Simvastatin induced ferroptosis of gastric cancer cells and activated anti-tumor immunity to sensitize anti-PD-1 immunotherapy43. Both lovastatin and simvastatin enhanced T-cell killing of tumor cells when combined with PD-1 blockade in a head and neck cancer model24. Statin users obtained improved overall survival (OS) and progression-free survival (PFS) than non-users in metastatic renal cell carcinoma patients receiving nivolumab (anti-PD-1)44. Intriguing, post-immune checkpoint blockade (ICB) statin users showed significantly prolonged OS and PFS compared to pre-ICB statin and non-statin users45. Bintrafusp Alfa (BA), a bifunctional fusion protein targeting TGF-β and PD-L1, enhanced the survival in syngeneic ovarian cancer models by promoting T effector and NK cell responses46. BA also advanced into clinical trials in treating various types of cancer, indicating that TGF-β and PD-L1 may have synergistic effects on anti-tumor therapy. In this study, we demonstrated that simvastatin has the same potential in treating endometrial cancer. However, the effects of simvastatin combined with immunotherapeutic targets, such as immune checkpoint inhibitor PD-L1, need further investigation.

Simvastatin was found to reduce the expression of key immunosuppressive molecules—TGF-β2—thereby rescuing immune cell populations and increasing NK cell cytotoxicity. The in vivo effects of simvastatin were confirmed using a humanized mouse model, where it inhibited tumor growth, likely through its immunomodulatory actions. Therefore, the effects of simvastatin combined with other drugs show potential efficacy in treating various types of cancer. For example, simvastatin and metformin, or combined anti-PD-L1, also showed therapeutic effects in many cancers47,48.

There were some limitations in this study. The small sample size limited our study, as each group in the animal model included only four mice, with experiments repeated three times to ensure consistency. Additionally, we used two specific endometrial cancer cell lines, HEC-1 A and RL95-2, which may not fully represent the heterogeneity of endometrial cancer. These factors could limit the generalizability of our findings, and future studies with larger sample sizes and diverse cell lines or patient-derived xenografts are needed to validate our results. Furthermore, the variability in IC50 values between different cell types raises concerns about dose optimization, and the study does not address the long-term sustainability of simvastatin’s effects. The syngeneic mice model of endometrial cancer needs to be generated to investigate the reactions of other immune cells when treated with simvastatin alone or in combination with other drugs.
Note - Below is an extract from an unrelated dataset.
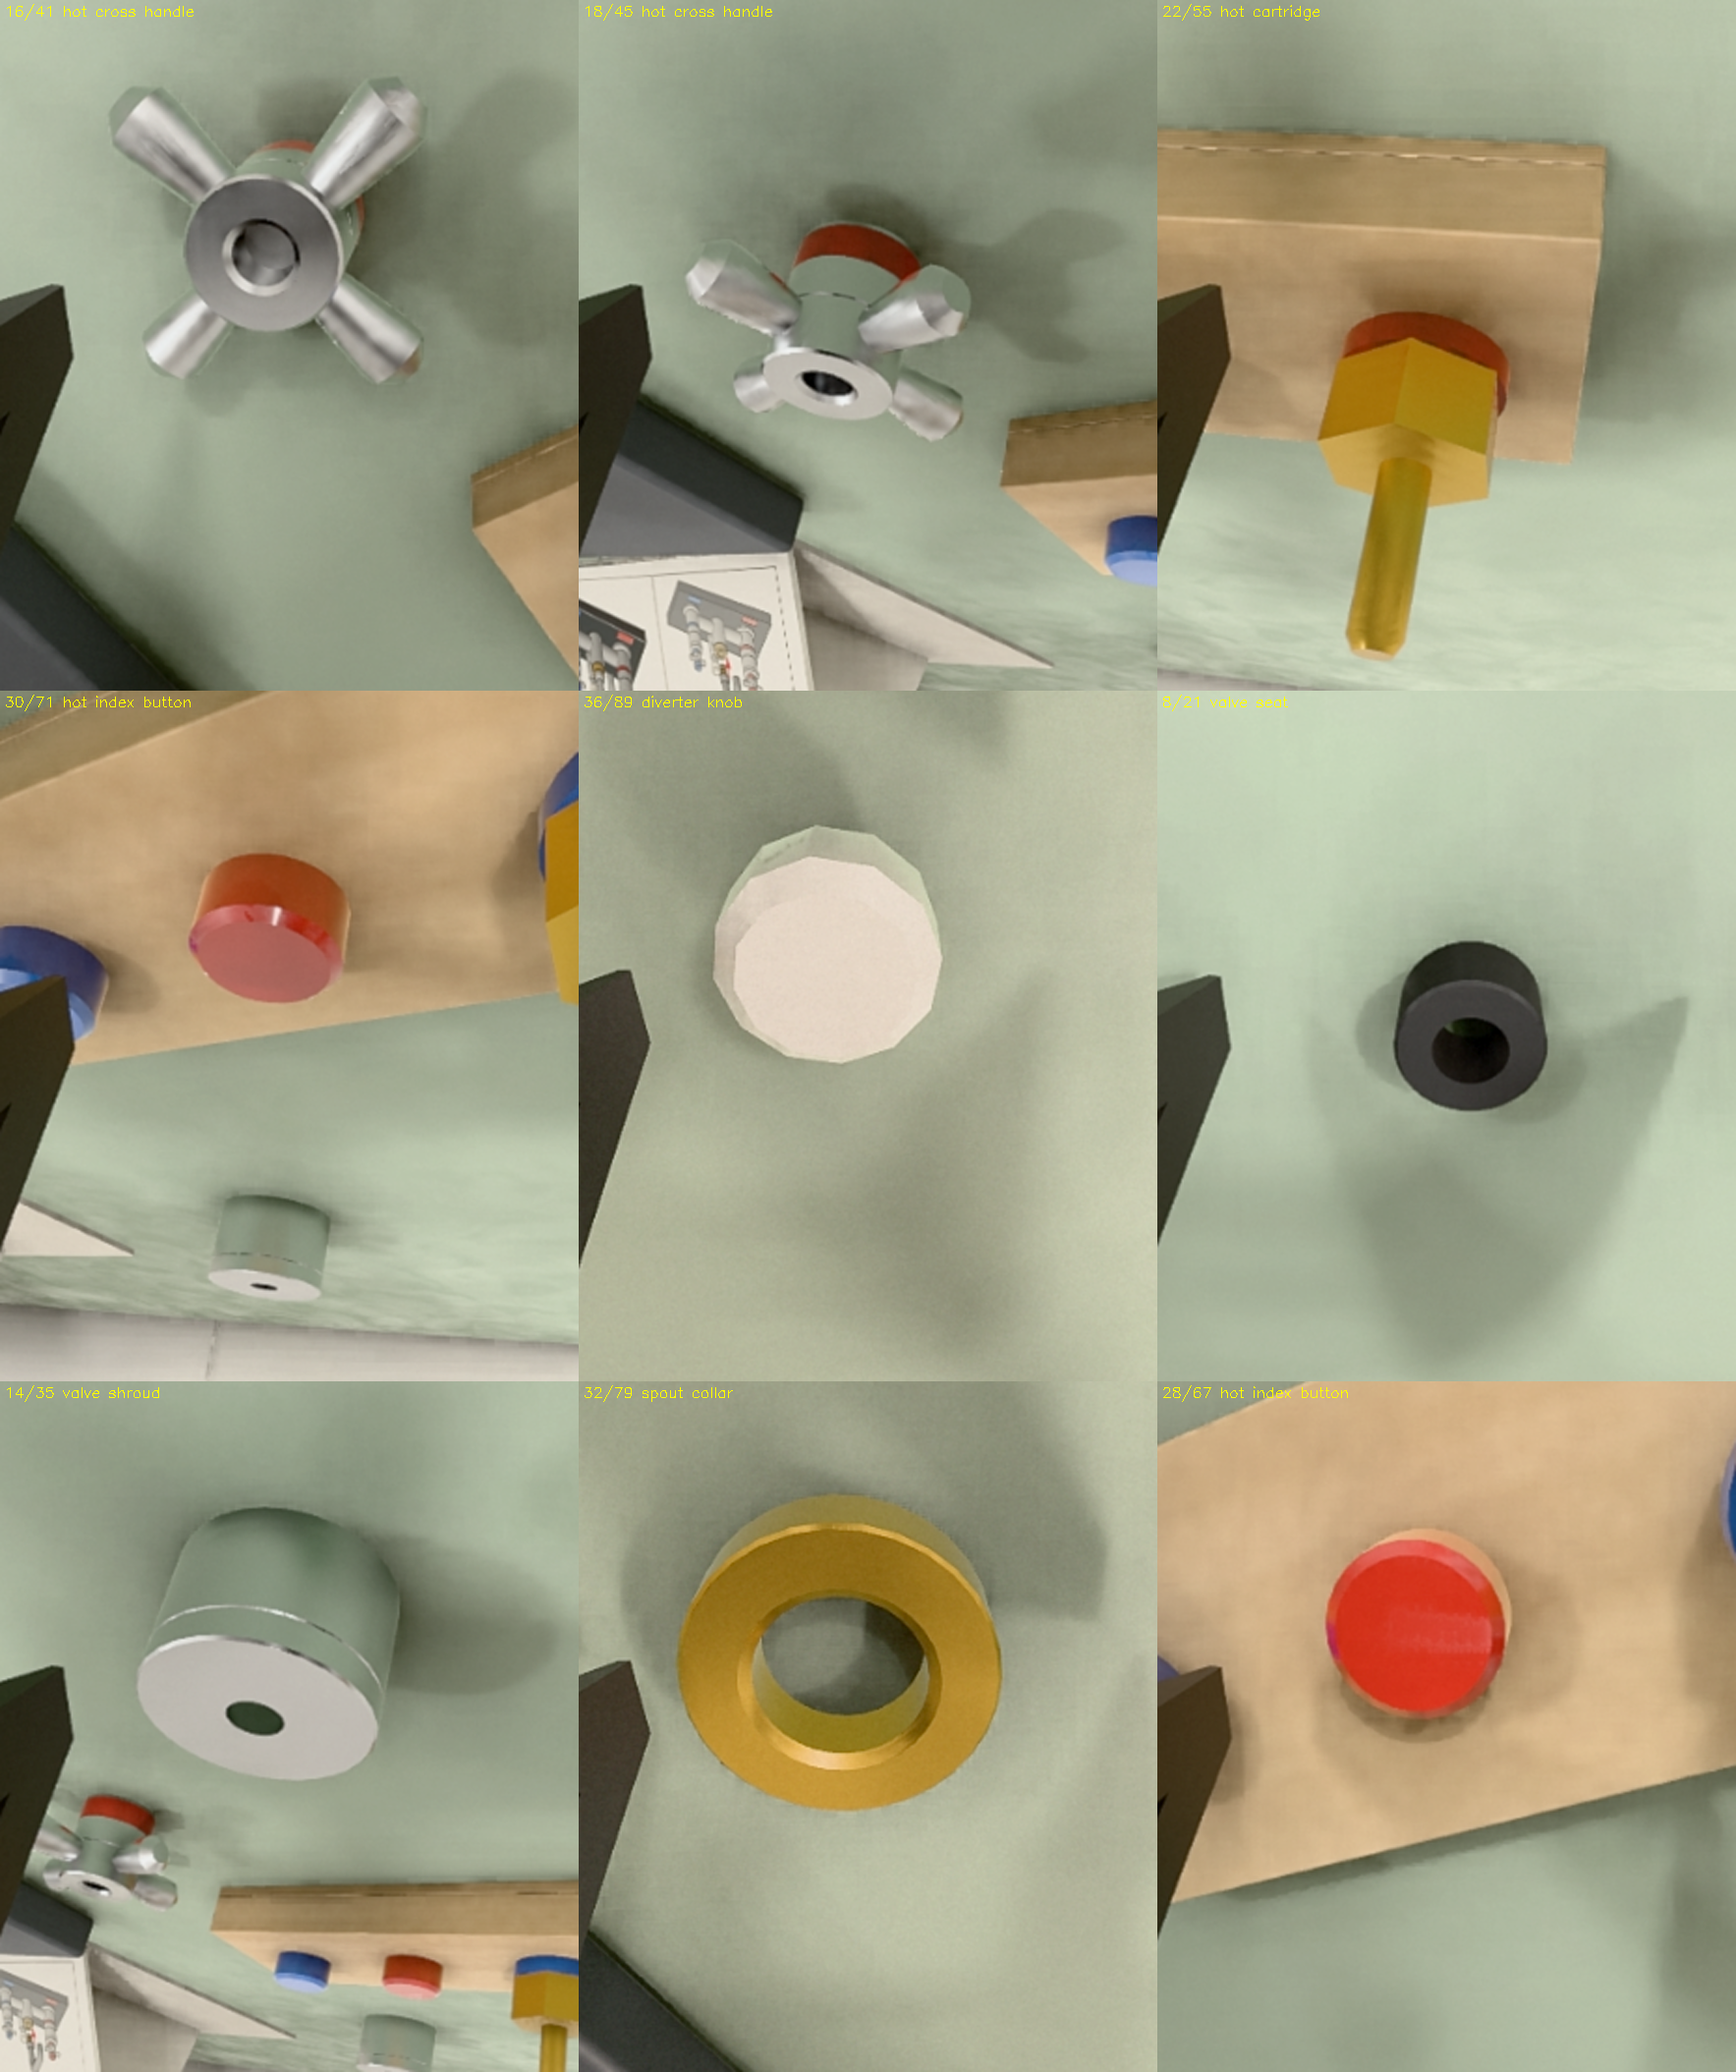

Statins, including simvastatin, could decrease the PD-L1 expression in melanoma and lung cancer cells49. Herein, we did not find decreases in PD-L1 in the xenograft tumors. We could not rule out that it was due to the low dose of simvastatin or that it was unique in endometrial cancer cells. Further studies were needed to clarify the role of simvastatin in regulating PD-L1 in endometrial cancer. Regardless of the role of PD-L1, simvastatin positively regulated the cytotoxicity of NK cells and reduced tumor growth, indicating that simvastatin may have the potential to enhance the efficacy of immune therapy.

For future research, we suggested investigating the interaction of simvastatin with other cancer treatment drugs (chemotherapy or targeted therapy) to explore potential synergistic effects. Additionally, we emphasized the need for further studies to validate the effects of simvastatin across a broader range of cancer types, using diverse cell lines, animal models, and clinical trials. These future investigations will help elucidate simvastatin’s full therapeutic potential in oncology.

Conclusions

Simvastatin could rescue the population of CD8 + T cells and NK cells from PBMC cocultured with EmCaMSCs. Furthermore, simvastatin could enhance the cytotoxicity of NK cells in vitro and inhibit tumor growth in vivo in a humanized mouse model. These results suggested that simvastatin may be considered as a repurposed and combination drug for treating endometrial cancer. Further research is needed to fully understand its mechanisms, optimize dosing, and confirm its efficacy in more complex clinical settings.